New Strategies for Analyzing Oligonucleotide Aggregates
Technological limitations have made it difficult for scientists to identify oligonucleotide aggregates. This can pose challenges when finding techniques to reliably analyze size variants for large nucleic acids and lipid nanoparticles (LNPs).
A new study published in Analytical Chemistry, nucleic acid, and LNP aggregation is examined using prototype ultrawide pore size exclusion chromatography (SEC) columns with low adsorption capabilities. The initial phase of the study was dedicated to investigating the physicochemical properties of these columns.
The researchers found a striking disparity in aggregate content observed for a model messenger RNA (mRNA) produced by different manufacturers. The study revealed that the aggregate content could vary significantly, with percentages ranging from 17.8% to 59.7%.
The research team subjected the aggregates to a heat treatment. This thermal stress test led to a reduction in the aggregate content, dropping from 59.7% to 4.1%. Simultaneously, the main peak area increased by 3.3-fold, underlining the potential for thermal stress to refine the quality of nucleic acids.
One particularly noteworthy achievement of this study was the separation of plasmid DNA topological forms and multimers through analytical SEC. This allowed researchers to draw critical comparisons between degradation trends obtained through SEC and data acquired via anion exchange chromatography methods.

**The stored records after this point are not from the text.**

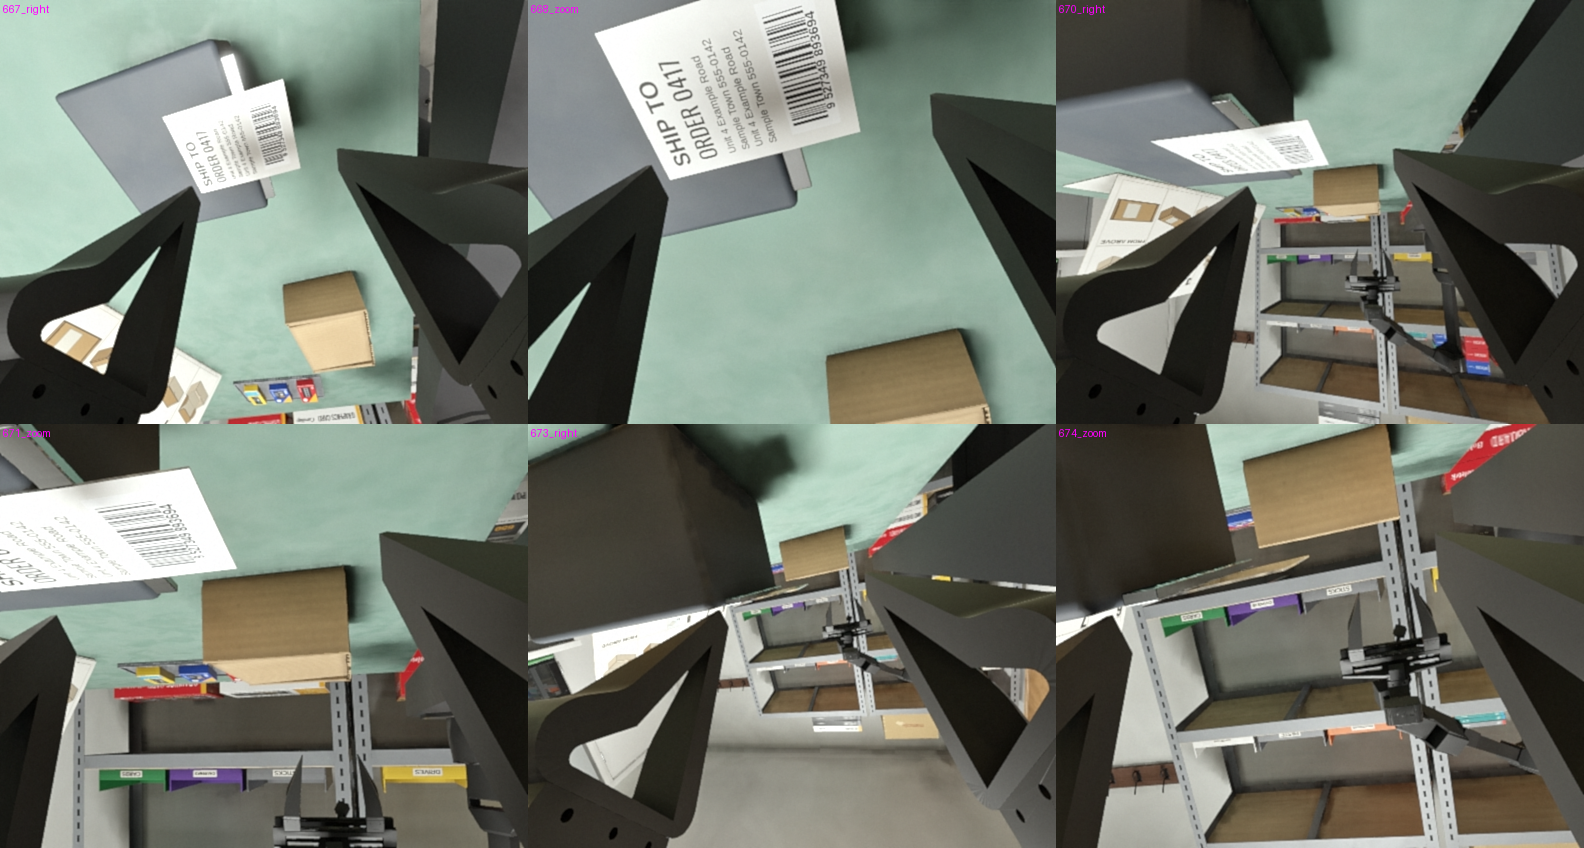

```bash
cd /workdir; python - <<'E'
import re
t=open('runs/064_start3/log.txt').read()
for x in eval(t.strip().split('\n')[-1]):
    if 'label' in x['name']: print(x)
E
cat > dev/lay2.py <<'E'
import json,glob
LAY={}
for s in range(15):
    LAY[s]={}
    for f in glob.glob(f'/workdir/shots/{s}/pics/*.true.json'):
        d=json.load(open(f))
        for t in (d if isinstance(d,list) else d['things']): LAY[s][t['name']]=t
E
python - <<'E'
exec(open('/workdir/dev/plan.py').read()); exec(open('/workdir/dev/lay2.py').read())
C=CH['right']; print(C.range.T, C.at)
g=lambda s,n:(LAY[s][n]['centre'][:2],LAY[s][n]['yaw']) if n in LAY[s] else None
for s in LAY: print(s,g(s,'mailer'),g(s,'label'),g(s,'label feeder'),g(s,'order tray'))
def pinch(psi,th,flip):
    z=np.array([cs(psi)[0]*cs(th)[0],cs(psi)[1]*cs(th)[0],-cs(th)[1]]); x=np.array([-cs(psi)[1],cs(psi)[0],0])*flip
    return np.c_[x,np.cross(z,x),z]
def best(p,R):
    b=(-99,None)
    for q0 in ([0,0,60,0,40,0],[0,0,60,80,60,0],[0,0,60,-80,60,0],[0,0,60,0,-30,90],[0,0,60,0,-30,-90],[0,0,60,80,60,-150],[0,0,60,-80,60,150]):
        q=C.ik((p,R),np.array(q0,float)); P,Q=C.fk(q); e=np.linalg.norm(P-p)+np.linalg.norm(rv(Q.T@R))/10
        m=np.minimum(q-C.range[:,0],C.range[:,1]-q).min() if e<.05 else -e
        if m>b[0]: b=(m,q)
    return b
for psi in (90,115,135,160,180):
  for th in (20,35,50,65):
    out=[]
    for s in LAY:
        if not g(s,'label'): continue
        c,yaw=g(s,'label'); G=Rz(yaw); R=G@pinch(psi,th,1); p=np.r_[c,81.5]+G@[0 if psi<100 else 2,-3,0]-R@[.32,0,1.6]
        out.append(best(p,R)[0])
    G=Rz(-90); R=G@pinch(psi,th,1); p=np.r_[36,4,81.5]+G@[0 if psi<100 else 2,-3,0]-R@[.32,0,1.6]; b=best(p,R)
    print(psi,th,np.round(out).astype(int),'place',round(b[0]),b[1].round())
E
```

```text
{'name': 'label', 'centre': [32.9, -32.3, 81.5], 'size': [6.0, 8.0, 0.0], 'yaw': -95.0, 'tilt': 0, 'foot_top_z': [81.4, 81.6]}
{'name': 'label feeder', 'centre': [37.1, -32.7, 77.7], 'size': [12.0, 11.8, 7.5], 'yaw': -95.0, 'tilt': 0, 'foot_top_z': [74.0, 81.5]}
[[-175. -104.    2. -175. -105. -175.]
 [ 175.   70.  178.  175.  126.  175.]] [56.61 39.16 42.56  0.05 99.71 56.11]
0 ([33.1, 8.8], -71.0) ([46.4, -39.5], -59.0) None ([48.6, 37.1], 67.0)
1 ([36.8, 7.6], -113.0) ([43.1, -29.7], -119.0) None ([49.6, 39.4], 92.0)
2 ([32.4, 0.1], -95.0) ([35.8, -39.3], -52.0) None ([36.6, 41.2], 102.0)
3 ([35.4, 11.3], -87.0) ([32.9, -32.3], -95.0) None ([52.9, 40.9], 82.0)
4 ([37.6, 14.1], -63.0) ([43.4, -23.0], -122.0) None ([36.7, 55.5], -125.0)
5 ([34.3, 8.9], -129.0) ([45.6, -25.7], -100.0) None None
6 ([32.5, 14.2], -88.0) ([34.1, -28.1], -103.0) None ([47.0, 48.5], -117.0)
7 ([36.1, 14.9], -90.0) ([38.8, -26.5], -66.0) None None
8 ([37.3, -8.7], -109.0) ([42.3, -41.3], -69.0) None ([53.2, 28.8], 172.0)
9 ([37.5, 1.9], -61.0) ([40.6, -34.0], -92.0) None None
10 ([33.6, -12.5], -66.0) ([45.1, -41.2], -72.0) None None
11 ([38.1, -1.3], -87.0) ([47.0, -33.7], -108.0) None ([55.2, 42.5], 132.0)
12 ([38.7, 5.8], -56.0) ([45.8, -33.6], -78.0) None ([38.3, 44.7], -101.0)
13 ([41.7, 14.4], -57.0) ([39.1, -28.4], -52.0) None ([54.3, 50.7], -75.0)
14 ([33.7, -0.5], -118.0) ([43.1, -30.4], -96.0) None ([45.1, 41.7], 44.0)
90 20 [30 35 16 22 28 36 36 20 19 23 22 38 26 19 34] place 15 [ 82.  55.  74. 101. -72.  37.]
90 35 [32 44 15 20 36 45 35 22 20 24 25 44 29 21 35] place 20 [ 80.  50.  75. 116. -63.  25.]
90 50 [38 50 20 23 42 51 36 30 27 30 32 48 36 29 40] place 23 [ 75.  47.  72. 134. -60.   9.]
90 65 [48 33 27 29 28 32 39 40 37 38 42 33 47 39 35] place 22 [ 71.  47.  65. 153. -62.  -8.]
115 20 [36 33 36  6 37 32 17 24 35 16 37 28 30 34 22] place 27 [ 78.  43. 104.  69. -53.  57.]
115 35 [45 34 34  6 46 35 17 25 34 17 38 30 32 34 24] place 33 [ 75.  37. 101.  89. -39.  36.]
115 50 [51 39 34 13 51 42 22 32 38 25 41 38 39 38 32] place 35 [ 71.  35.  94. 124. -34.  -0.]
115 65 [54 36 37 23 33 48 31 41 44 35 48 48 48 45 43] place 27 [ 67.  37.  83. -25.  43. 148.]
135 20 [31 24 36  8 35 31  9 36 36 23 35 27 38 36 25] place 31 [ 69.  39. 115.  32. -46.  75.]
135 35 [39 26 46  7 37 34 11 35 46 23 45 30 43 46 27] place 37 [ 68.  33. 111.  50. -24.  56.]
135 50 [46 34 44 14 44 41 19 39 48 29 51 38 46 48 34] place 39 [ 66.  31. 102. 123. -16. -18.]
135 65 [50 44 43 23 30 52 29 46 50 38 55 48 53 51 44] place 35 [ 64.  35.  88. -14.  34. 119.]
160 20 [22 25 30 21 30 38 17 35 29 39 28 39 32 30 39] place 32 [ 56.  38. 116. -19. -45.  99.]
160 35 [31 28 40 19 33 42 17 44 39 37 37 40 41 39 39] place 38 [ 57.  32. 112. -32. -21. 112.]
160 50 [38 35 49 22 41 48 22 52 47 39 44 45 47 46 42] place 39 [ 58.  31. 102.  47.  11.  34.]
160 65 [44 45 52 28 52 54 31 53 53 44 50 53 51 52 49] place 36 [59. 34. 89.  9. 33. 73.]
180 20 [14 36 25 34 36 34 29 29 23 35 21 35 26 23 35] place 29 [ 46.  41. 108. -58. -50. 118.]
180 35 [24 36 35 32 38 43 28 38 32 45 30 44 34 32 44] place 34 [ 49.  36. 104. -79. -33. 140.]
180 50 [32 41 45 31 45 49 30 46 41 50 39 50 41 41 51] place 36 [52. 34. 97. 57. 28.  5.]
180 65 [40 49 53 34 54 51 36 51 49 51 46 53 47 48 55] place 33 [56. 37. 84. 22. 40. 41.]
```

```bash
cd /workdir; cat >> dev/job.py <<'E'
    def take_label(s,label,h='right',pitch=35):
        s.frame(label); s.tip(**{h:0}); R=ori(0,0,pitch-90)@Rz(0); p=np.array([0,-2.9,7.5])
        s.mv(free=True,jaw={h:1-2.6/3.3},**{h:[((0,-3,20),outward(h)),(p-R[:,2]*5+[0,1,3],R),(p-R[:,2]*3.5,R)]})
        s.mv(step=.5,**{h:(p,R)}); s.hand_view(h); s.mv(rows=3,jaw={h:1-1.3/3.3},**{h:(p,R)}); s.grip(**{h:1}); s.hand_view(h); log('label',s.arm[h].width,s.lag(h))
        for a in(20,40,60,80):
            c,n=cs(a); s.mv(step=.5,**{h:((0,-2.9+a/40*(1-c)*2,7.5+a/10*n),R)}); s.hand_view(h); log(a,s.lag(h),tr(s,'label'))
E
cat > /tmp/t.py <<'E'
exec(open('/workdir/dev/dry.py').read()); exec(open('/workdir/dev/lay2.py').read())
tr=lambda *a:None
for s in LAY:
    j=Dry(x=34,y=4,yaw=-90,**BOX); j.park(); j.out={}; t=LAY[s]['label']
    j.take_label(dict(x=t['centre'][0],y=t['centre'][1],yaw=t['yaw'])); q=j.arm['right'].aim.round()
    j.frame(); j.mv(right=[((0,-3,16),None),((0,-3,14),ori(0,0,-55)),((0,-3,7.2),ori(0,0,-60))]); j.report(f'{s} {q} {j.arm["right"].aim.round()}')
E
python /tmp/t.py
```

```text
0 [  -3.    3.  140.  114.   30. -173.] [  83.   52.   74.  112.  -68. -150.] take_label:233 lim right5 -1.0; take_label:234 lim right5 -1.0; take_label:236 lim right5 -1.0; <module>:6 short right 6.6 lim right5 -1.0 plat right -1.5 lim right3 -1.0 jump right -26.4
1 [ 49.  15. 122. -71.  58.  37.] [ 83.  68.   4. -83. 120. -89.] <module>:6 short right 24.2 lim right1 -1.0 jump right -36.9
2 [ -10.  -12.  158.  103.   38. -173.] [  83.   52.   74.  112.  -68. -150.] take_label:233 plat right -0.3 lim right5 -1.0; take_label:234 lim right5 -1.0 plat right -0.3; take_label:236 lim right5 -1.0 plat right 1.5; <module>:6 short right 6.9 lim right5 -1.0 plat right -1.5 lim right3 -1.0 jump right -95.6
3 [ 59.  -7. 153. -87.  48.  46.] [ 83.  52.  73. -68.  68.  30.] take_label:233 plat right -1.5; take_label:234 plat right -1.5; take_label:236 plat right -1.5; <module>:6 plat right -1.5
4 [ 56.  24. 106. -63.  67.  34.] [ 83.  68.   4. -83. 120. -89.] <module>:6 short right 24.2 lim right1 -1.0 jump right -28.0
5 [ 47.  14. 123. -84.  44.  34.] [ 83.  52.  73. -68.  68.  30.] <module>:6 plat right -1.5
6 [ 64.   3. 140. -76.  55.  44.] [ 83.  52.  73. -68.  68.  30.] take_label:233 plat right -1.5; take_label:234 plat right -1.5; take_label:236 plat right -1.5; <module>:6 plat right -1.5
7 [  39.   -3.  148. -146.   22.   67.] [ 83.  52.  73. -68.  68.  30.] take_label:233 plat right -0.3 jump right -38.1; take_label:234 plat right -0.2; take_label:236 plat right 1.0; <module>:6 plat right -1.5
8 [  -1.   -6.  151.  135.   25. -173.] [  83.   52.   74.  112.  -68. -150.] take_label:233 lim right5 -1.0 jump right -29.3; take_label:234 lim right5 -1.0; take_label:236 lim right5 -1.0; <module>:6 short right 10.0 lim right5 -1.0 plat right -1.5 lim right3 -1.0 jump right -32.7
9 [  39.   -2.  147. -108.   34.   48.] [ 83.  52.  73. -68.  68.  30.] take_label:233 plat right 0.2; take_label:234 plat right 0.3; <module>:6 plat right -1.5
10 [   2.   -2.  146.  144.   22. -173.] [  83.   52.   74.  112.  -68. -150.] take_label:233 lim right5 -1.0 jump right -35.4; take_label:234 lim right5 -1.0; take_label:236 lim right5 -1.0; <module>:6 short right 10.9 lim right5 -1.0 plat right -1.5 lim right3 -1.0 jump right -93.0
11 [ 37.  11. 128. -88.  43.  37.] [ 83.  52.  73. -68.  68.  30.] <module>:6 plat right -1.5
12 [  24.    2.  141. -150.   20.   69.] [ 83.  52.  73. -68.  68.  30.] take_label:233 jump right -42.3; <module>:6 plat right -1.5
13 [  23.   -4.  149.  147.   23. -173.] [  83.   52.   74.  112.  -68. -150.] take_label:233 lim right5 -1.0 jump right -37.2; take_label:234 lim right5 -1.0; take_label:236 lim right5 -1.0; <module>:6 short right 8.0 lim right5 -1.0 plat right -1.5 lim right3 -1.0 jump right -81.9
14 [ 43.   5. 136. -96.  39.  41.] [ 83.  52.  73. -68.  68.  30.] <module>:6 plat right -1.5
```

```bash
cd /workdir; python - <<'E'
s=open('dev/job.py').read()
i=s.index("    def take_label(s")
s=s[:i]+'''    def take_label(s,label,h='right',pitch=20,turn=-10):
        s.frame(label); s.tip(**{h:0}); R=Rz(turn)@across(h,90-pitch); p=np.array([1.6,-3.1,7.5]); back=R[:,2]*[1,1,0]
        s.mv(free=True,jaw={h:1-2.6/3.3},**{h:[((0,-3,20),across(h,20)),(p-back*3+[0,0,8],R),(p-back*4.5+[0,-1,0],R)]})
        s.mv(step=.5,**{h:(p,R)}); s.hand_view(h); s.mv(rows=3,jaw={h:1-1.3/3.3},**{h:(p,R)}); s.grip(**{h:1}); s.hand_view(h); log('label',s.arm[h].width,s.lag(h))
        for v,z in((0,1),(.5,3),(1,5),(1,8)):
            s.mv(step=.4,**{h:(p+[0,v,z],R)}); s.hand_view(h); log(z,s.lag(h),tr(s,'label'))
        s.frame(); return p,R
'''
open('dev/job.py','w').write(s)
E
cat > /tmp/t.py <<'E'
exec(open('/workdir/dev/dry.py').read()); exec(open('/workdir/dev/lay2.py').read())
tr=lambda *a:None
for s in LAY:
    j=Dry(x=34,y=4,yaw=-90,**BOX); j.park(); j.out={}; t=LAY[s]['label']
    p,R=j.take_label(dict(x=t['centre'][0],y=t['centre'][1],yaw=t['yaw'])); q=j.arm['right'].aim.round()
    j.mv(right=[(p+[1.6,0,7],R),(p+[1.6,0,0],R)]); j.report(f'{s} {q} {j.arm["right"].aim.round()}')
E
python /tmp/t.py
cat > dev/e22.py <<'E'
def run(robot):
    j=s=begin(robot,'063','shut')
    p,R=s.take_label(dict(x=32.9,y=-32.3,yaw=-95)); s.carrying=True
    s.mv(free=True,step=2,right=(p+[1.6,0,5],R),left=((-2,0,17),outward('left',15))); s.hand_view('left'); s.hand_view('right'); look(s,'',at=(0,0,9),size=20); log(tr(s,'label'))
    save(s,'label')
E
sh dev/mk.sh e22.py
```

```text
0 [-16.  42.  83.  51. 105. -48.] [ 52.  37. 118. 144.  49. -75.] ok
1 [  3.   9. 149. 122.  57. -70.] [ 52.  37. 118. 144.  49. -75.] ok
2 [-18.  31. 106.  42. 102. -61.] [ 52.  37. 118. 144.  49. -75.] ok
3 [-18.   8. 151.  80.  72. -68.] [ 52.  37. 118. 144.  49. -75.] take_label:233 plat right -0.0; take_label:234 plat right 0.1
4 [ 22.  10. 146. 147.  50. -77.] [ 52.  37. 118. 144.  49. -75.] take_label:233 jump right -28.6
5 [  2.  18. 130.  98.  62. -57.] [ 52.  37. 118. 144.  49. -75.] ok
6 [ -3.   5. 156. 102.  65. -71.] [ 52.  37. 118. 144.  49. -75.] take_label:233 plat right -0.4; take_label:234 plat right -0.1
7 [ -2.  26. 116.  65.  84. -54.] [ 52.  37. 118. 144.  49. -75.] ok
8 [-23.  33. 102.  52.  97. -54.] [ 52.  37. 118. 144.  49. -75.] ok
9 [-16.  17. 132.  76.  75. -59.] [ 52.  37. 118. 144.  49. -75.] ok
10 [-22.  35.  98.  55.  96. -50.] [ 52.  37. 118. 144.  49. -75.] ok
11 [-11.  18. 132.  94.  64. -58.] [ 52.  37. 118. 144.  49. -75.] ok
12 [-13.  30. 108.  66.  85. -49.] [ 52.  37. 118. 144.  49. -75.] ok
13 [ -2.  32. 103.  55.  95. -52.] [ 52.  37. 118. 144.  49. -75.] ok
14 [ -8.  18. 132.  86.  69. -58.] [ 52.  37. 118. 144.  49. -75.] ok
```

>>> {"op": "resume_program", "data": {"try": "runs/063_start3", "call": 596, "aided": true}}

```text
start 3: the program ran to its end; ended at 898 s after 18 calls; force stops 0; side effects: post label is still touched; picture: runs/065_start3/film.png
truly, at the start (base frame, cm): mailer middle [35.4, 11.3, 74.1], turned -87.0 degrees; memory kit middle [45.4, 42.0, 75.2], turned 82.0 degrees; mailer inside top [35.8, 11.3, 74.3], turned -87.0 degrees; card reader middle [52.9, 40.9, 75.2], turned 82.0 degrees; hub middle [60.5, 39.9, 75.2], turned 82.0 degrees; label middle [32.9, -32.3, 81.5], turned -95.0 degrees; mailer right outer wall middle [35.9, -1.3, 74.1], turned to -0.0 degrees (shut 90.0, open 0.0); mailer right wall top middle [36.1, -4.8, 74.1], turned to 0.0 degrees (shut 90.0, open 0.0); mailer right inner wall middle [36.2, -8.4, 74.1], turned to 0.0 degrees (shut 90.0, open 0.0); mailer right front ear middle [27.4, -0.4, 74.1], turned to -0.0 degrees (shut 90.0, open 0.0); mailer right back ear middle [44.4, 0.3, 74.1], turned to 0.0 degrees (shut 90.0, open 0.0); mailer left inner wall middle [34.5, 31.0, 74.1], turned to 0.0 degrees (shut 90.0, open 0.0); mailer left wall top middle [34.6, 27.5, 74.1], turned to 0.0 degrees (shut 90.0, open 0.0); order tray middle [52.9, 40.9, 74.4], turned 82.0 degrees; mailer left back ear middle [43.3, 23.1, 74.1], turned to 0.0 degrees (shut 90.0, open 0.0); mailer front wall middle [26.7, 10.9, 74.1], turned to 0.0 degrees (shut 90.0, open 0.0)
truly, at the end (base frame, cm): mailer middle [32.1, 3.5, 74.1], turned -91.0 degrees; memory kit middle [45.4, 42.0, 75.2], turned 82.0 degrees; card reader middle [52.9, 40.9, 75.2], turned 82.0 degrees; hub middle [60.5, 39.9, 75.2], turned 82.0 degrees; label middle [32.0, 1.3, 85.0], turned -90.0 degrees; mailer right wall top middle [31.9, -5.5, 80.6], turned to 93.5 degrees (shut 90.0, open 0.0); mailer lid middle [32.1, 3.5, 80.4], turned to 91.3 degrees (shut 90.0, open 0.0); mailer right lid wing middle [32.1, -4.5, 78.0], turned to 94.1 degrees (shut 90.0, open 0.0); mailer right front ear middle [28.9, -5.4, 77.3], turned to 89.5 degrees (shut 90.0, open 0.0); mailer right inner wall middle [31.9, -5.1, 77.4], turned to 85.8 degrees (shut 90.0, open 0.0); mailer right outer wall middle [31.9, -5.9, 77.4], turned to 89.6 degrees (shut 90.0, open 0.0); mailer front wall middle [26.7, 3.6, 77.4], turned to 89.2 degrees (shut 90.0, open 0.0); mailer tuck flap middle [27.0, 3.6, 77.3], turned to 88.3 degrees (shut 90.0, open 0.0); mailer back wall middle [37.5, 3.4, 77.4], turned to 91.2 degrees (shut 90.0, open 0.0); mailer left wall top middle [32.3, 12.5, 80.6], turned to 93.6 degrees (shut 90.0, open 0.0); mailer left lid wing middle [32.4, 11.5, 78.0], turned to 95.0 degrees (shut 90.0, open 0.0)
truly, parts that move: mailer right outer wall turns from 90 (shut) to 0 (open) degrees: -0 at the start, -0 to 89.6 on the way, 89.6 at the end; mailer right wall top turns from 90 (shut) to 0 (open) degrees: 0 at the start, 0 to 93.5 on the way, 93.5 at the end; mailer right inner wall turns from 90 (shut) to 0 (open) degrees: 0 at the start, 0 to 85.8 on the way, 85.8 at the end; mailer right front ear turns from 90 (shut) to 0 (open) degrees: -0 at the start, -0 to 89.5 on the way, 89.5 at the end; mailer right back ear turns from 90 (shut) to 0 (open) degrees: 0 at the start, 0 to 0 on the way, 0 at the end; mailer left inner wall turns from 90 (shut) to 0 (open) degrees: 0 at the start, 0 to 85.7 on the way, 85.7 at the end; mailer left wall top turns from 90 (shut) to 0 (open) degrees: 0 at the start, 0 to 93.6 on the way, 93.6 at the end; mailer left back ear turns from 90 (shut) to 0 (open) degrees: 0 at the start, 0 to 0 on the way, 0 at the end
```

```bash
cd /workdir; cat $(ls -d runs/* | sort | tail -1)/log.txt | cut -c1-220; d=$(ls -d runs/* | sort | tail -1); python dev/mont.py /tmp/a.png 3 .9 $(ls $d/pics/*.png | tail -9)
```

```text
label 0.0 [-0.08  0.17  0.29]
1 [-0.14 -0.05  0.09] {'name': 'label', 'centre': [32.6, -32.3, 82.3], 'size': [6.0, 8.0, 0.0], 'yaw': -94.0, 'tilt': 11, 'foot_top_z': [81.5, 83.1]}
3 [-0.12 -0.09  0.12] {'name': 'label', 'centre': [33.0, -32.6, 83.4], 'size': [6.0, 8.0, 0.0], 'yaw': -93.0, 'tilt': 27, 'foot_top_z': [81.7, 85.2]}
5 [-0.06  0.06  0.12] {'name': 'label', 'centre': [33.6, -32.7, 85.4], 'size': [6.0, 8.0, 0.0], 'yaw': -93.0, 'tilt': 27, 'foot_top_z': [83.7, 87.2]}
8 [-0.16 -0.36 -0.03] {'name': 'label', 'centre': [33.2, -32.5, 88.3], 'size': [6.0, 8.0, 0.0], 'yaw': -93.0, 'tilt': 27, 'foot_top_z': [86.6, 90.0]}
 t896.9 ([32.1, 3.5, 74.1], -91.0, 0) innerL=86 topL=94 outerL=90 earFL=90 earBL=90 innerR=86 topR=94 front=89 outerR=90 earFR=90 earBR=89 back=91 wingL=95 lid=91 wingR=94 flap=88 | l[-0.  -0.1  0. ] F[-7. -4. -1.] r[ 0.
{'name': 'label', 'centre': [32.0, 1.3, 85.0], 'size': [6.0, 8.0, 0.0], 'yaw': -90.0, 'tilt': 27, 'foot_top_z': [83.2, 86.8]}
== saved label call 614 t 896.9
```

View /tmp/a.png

Further expanding the horizons of this research, unconjugated and fragment antigen-binding (Fab)-guided LNPs were subjected to analysis. Their elution times were meticulously charted in relation to their sizes, as measured by dynamic light scattering (DLS). To gain a more comprehensive understanding, multi-angle light scattering (MALS) was integrated with SEC to probe large species eluting before the LNPs.
As health authorities continue to emphasize the importance of understanding oligonucleotide aggregates, this research stands as a testament in the pursuit of better, more accurate, and reliable analytical tools in the field of biotechnology.
This article was written with the help of artificial intelligence and has been edited to ensure accuracy and clarity. You can read more about our policy for using AI here.
Reference
Goyon, A.; Tang, S.; Fekete, S.; Nguyen, D.; Hofmann, K.; Wang, S.; Shatz-Binder, W.; Fernandez, K. I.; Hecht, E. S.; Lauber, M.; Zhang, K. Separation of Plasmid DNA Topological Forms, Messenger RNA, and Lipid Nanoparticle Aggregates Using an Ultrawide Pore Size Exclusion Chromatography Column. Analytical Chemistry 2023, 95 (40), 15017–15024. DOI:10.1021/acs.analchem.3c02944.